In other words… my hands don’t work quite as well as they used to, and although I’m a well practiced “clutch rider”, my left hand frequently doesn’t want to get with the program, but instead only becomes a handy place to store a left glove.
The funny part (OK, sad… but still funny) is that my left hand, of the two hands I own, is the better functioning one.
OK… that wasn’t a simple answer, it was a long drawn out Creeperesque
The short form answer is I wanted to try a carb that might offer me a better shot at getting the front wheel up and over “walking speed” obstacles with a minimum of clutch work.
Yes, I’m asking a lot, no, my bike is not geared optimally for tight trials… yes, we are still talking about a 400 lb, 7.25 gallon, Hindenburg of a motorcycle.
So… this is the story of how a 39mm FCR-MX came to find a home on my bike.
While poking around in the KTMTalk LC4 forums one day, I spy a member mentioning that he has a Keihin 39mm FCR-MX available for sale that was removed from a ’03 KTM 525 EXC… no doubt to make room for a 41mm FCR-MX.
I says to myself, “self, this would be a good opportunity to try an FCR out on the 'ol Graf Zeppelin”
He was asking $175 for it. I bought it… $185 shipped.
While waiting for the carb, I ordered up some ’04 KTM SXC throttle cables, head and airbox boots, head boot clamps (they are narrower and fit the boot mo’ betta), a 525EXC Keihin gasket kit, a James Dean jet kit (for a 525EXC as suggested by James) and a Zip-Ty extended mixture screw.
When I got the carb I put some fuel in the bowl, tested the AP nozzle squirt “three Ds” (duration, direction and distance), then proceeded to take it apart.
Apparently, I was absent from school the day they
said “do not take a Keihin FCR-MX TOO apart”
… because I took it completely apart
, including the part that you would call the 'upper float bowl', or 'lower carb body'.
I can call the part what ever I want, because as far as Keihin is concerned it is a persona non grata item on their parts list and not something to be removed.
After looking at the extremely complicated and tiny rubber seals that go between the lower carb body
and the main carb body, and a few choice “Oh shit… I hope I can put this back together without it leaking its guts out”

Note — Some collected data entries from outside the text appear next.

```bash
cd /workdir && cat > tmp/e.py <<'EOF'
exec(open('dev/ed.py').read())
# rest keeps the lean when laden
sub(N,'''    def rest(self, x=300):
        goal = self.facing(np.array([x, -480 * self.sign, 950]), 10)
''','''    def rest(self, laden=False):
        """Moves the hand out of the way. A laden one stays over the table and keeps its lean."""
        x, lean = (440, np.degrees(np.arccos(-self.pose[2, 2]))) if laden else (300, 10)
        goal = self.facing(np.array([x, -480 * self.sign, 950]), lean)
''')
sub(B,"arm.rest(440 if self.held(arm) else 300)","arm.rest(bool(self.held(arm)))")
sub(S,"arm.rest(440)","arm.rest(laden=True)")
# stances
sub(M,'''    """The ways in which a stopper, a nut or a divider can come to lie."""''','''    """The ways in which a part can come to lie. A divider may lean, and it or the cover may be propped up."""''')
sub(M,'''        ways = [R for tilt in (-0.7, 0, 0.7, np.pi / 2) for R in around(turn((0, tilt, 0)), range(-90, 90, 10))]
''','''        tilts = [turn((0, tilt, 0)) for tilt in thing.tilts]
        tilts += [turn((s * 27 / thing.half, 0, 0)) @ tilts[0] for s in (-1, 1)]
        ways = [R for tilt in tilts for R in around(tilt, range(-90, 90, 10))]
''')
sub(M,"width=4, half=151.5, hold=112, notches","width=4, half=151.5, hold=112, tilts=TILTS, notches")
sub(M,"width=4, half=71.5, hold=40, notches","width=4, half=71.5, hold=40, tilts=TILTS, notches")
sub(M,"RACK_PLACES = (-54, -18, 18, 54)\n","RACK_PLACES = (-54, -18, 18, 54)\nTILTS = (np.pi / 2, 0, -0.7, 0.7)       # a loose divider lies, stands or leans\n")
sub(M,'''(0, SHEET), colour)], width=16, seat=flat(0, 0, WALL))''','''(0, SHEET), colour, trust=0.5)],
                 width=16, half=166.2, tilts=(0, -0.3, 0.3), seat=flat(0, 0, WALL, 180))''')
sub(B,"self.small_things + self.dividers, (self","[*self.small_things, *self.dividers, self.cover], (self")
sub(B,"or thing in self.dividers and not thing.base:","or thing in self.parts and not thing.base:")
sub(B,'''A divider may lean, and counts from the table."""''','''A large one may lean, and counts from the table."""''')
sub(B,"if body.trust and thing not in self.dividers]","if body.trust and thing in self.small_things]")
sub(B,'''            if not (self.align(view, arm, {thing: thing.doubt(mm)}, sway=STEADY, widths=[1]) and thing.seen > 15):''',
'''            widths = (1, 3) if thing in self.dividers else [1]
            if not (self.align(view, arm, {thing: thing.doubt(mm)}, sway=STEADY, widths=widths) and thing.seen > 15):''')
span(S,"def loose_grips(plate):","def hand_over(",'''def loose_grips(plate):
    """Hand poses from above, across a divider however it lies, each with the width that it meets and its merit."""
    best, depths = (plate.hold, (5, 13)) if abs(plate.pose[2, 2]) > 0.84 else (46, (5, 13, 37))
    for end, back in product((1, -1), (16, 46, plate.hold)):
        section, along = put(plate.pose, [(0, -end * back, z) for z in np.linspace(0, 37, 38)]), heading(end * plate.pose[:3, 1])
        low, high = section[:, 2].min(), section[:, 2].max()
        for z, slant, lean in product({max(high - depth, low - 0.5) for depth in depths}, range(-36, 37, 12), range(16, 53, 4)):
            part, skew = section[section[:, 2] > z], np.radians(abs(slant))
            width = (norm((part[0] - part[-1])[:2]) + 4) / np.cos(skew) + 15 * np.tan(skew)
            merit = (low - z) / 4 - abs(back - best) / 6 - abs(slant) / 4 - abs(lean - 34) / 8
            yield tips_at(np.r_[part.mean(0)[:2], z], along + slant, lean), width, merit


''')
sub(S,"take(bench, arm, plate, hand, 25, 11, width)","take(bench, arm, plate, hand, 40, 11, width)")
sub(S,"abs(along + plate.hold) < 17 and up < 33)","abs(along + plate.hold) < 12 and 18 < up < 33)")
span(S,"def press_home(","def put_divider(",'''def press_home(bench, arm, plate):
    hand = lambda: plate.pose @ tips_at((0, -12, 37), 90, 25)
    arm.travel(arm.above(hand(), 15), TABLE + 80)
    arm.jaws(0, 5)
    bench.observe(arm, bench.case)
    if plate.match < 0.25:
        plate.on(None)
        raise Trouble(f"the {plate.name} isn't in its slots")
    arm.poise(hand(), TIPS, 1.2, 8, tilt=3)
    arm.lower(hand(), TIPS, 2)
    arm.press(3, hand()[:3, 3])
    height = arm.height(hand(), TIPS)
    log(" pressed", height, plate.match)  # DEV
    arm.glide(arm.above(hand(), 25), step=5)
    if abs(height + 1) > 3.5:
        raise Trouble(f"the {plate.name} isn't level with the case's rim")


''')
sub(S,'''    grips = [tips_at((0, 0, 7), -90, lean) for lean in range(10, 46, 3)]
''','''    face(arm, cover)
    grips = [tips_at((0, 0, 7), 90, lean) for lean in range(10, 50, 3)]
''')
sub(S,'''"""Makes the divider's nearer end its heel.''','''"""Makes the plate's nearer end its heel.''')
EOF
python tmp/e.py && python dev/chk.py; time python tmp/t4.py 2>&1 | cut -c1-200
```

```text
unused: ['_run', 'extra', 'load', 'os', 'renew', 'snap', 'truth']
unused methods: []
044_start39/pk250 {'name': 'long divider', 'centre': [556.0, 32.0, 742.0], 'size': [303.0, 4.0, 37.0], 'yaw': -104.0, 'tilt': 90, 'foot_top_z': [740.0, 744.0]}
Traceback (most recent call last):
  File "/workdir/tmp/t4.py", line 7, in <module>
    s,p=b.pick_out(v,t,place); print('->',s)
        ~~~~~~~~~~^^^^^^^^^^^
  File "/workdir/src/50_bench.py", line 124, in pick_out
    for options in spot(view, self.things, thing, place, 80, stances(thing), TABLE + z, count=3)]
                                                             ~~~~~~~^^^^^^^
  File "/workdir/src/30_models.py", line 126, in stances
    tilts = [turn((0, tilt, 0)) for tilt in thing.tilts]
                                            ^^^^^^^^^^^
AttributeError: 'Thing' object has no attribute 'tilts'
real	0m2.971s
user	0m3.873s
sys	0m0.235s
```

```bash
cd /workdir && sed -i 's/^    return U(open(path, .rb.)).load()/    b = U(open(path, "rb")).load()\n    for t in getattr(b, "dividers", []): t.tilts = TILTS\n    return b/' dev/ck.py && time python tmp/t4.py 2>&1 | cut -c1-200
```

internal thoughts, I did in fact put it back together, and to jump ahead momentarily, it did not leak (so far).
Removing the “lower carb body” (that’s the name I’ve decided to call it) does have it’s one advantage in that if you’re not happy with the direction the AP nozzle squirts it’s fuel, you can adjust it at that time.
Bla bla bla… Rebuilt the carb and installed the jets and needle James Dean recommended for a 39 FCR on a 640 ADV at slightly above sea level.
As the PO had already done the 'BK mod', which is to install a screw acting as an adjustable AP travel limiter, I set the AP to provide a 2.5 second squirt. Slightly less than the stock “perfect traction” setting and a good amount more than what you’d use on an off-road only, constant state of wheel spin, bike.
So what was easy and what was less than easy about installing this carb? I’ll make a little list for you to ponder.
A substantial amount of wire harness, sub-harness relocating was required. Not a big deal, but something that does require creative thought as to what should go where.
More creative thought was invested in things like the carb vent hoses. Keihin apparently has issues with being sued, so they have 1,652 vent hoses
on the FCR-MX carb.
OK… actually only 5 if you count the float bowl drain, but still that’s at least 2 too many.
I ran a hose across the carb from the left upper vent to the right upper vent… effectively eliminating two hoses that would otherwise need to be routed down behind the engine.
This left me with a total of three hoses to route behind the engine and down.
If I ever crash and the bike ends up upside down and on fire… I might be in deep Kim Chi.
The vacuum hose for the fuel pump.
Believe it or not, I spent more time considering my options on this than any one thing… and I’m still not 100% thrilled about my final decision.
It’s a matter of the hose being so close to the exhaust header and making sure that the hose is not so tightly curved as to possibly kink and kill the pump… that will have 640A owners all in a tizzy.
Mmmmm, what else? Throttle cables were not too big a deal… routing is the key to happiness here. Under the backbone and behind the radiator hose for a bit, then out the right and up. With a steering damper, this may be your bestest and only goodest choice.
A bit to add to the cable part.
FCR-MX carbs... I believe the second generation version and beyond, has a black plastic cover over the throttle bellcrank/AP lever and exposed portion of the throttle cables.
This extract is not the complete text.